Seppure il suo ruolo sia decisamente meno centrale nel racconto, anche il padre di Huck potrebbe essere definito un irrazionale dio-fantasma: irrazionale nei suoi ragionamenti, spesso dettati dall’alcool, come il famoso discorso sul governo, coerente nella sua irrazionalità:
Call this a govment! why, just look at it and see what it’s like. Here’s the law a-standing ready to take a man’s son away from him – a man’s own son, which he has had all the trouble and all the anxiety and all the expense of raising. Yes, just as that man has got that son raised at last, and ready to go to work and begin to do suthin’ for him and give him a rest, the law up and goes for him. And they call that govment! That ain’t all, nuther. The law backs that old Judge Thatcher up and helps him to keep me out o’ my property. […] A man can’t get his rights in a govment like this. Sometimes I’ve a mighty notion to just leave the country for good and all. […] Says I, for two cents I’d leave the blamed country and never come anear it agin.

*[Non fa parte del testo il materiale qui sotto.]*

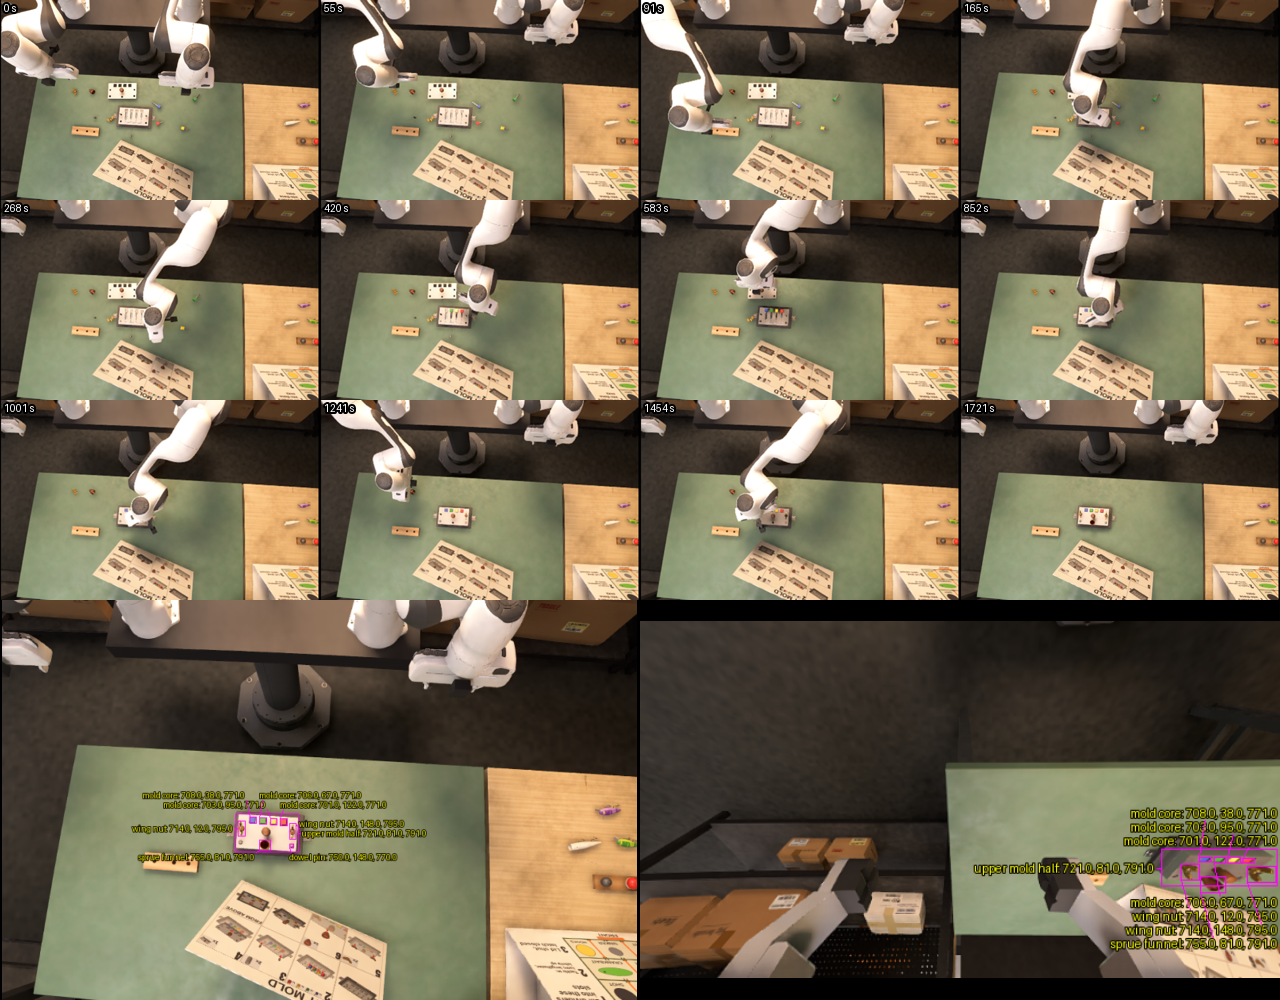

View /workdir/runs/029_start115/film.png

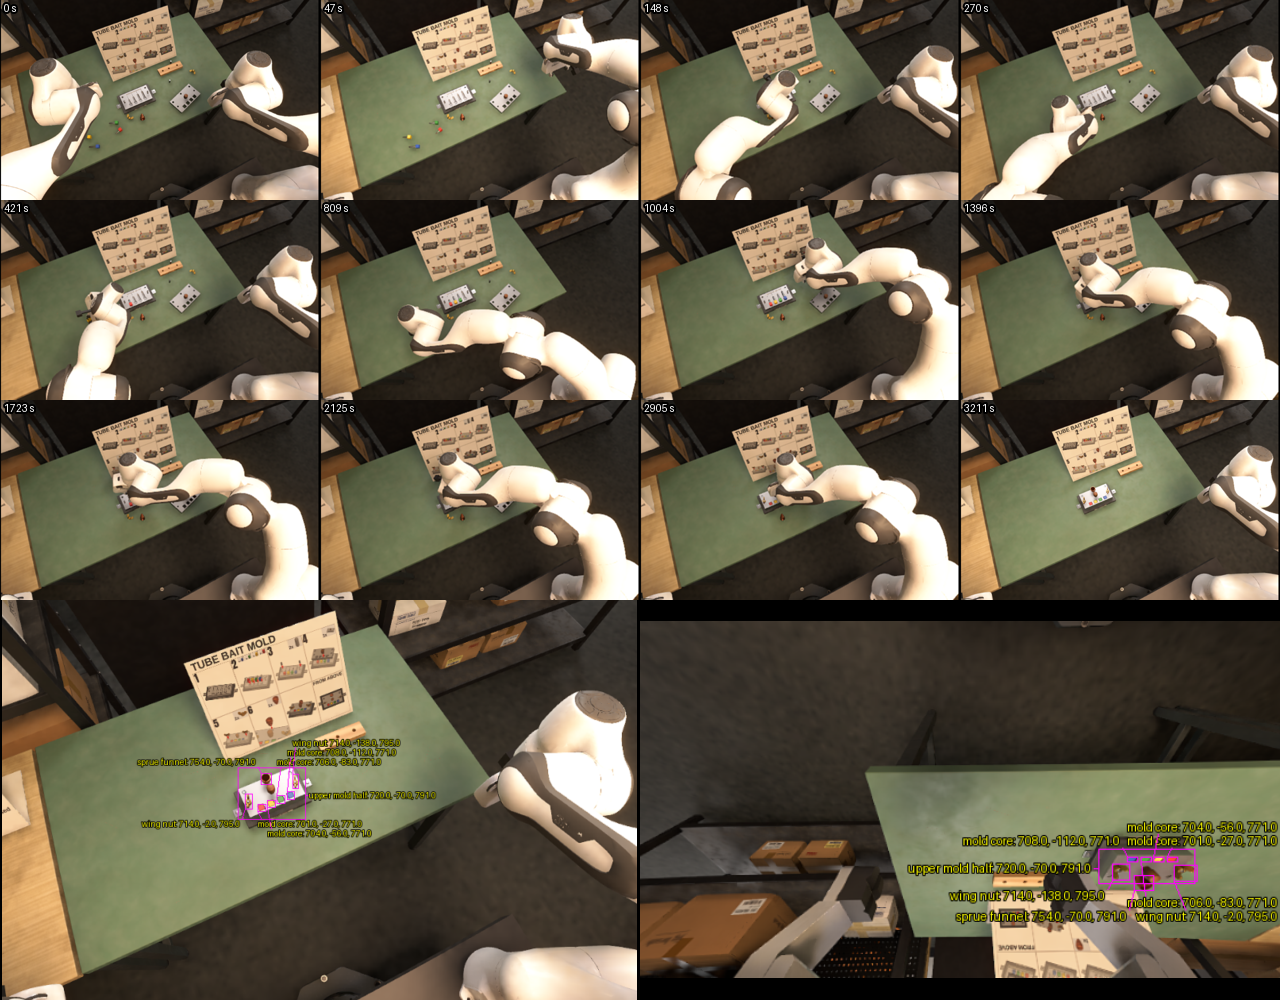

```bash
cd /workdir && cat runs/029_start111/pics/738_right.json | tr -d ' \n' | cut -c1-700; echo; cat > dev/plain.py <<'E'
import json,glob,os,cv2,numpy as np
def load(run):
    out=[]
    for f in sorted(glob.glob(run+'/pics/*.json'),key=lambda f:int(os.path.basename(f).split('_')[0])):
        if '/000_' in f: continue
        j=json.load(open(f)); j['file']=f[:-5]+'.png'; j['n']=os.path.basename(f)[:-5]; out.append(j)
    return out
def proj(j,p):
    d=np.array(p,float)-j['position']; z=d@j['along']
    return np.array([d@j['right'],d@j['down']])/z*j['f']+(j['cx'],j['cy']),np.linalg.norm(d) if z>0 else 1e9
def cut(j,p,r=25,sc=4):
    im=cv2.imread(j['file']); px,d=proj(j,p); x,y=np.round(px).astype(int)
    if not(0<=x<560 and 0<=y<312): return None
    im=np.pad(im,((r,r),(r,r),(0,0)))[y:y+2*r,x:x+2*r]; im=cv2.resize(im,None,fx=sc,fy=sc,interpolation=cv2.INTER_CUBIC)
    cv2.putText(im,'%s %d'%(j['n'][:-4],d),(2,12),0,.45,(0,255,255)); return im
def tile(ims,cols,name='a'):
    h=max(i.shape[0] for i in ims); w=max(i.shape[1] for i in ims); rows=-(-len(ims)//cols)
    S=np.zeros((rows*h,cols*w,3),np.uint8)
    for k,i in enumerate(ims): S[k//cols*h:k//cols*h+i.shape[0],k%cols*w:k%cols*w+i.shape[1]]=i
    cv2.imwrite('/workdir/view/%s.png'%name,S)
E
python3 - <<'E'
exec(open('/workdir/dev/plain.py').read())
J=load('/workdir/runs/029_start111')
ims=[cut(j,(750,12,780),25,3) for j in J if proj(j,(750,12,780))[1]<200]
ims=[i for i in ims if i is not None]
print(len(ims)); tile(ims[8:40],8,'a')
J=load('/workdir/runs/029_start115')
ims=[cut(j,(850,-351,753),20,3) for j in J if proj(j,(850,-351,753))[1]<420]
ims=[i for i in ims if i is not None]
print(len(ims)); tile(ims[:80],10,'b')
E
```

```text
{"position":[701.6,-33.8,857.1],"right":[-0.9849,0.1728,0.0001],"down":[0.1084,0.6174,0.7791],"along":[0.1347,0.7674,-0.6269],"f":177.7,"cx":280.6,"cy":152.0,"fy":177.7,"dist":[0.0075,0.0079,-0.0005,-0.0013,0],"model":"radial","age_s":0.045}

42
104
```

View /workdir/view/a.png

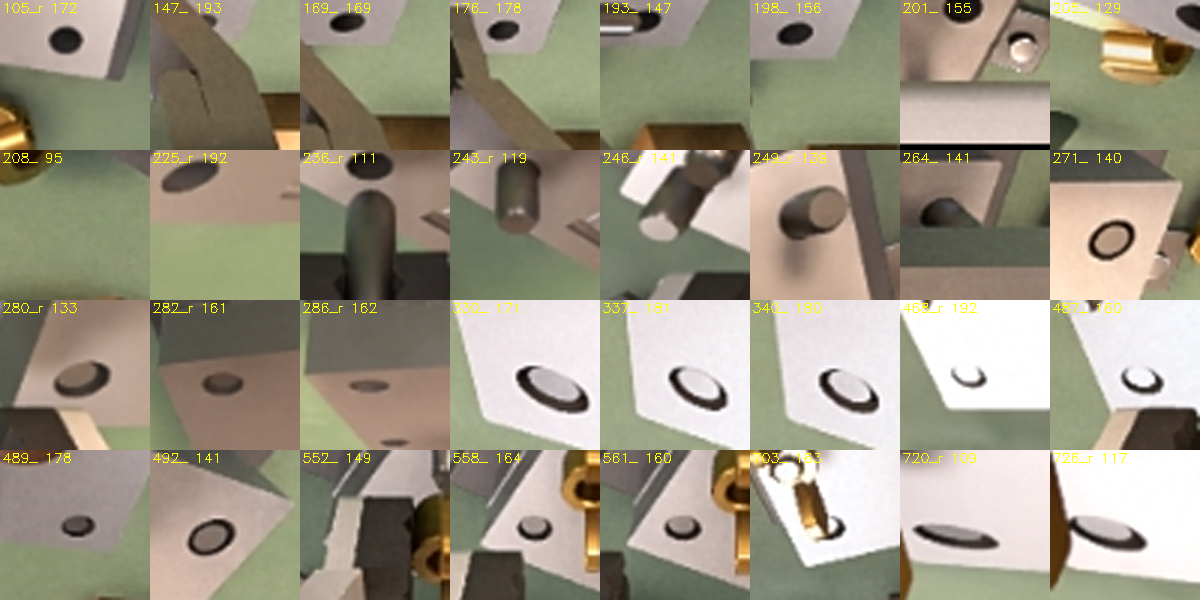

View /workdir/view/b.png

Them’s the very words.31
Dio-fantasma perché, pur non essendo quasi mai presente nella vita del figlio, per Huck è una figura onnipotente che incombe nella sua quotidianità, è uno dei pensieri fissi che lo accompagna anche una volta fuggito dal villaggio. A differenza di Jack Torrance, la figura paterna qui delineata non ha proprio nulla di positivo. È vero che nel breve periodo in cui Huck vive con lui nella capanna vicino al fiume si sente più libero, ma solo perché l’alternativa è quella di essere civilizzato dalla vedova Douglas o fare parte della banda di Tom Sawyer, due ambienti in cui vigono sempre e comunque delle regole. Non è certo per affetto verso il padre che resta con lui, tant’è vero che non passerà molto tempo che Huck fuggirà anche da questa situazione. E nel momento in cui, nascosto nel bosco, vede passare un battello sul fiume, con a bordo gente, tra cui suo padre, alla ricerca del suo corpo esanime, non viene forse l’idea che quel padre, che sembra così preoccupato e addolorato per la sorte del figlio, non sia invece più ansioso di localizzare il suo cadavere per mettere le mani sui seimila dollari che possiede?
Infine, quando Huck scopre che il padre è morto, che quel cadavere scoperto sulla casa galleggiante sul Mississippi è proprio quello del dio-fantasma, ha forse qualche reazione forte nell’apprendere la notizia? No, anzi non ha proprio alcuna reazione, quasi a volere, questa volta sì, esorcizzare la figura più terribile e terrorizzante della sua vita.
È interessante notare come da questi confronti emergano affinità meta e intraletterarie tra le vite di Mark Twain, Stephen King e dei due personaggi dei loro romanzi. Il grande mare della letteratura crea di questi intrecci, così che ad esempio le stesse esperienze vissute da Huckleberry Finn trovano corrispondenze nel vissuto di Danny Torrance e Stephen King. Quest’ultimo non è estraneo a esperimenti di questo tipo, tanto che nella sua opera maggiore, il ciclo della Torre Nera, compare egli stesso nelle vesti di personaggio della vicenda, nell’atto di scrivere proprio la storia che sta narrando. Non mi stupirebbe se durante la stesura di Shining il nostro autore, oltre alle vicende personali, avesse ben presenti nella mente le peripezie di Huckleberry Finn.